In the new U.S healthcare plan we have heard so much about, it will be the government, not the market, who decides who gets treated and what level of treatment they will have. England and Canada have a similar system, and by all accounts there is widespread dissatisfaction. The government cannot possibly provide ALL of the healthcare that any of its citizens demand – it will bankrupt the country. So it will have to decide who gets what. Older folks will not get that heart transplant paid for by the government – it’ll be more cost efficient for the government to grant it to a younger guy. Or, there will be a huge wait for the government insured service, during which time, the marginal patient will die.

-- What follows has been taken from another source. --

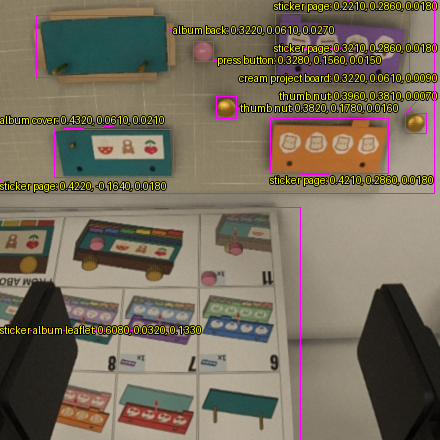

Adam Smith was a Scottish Philosopher in the Age of Enlightenment. In 1776, the same the year the Declaration of Independence was written, he published ‘An inquiry into the Nature and Causes of the Wealth of Nations‘. It was an astounding book at the time, and laid the foundation for the school of economic thought called ‘enterprise economics’. That body of thought contended that if market participants were free, their choices guided by their own self interest would produce the most efficient and optimal use of the country’s resources. He contended that efforts by the state to promote social goals would be ineffective, and would result in a consistently suboptimal result. This economic point of view is commonly referred to as ‘the invisible hand‘, from Smith’s contention that under his laissez-faire theory of economic allocation, goods, utilization, and consumer satisfaction would be optimized as if by an ‘invisible hand’. In Das Kapital, published in 1867, Karl Marx formulated his theory that the greatest good could be had from state control of the means of production. We spent the bulk of the 20th century observing which theory worked best. I hope we do not forget those lessons.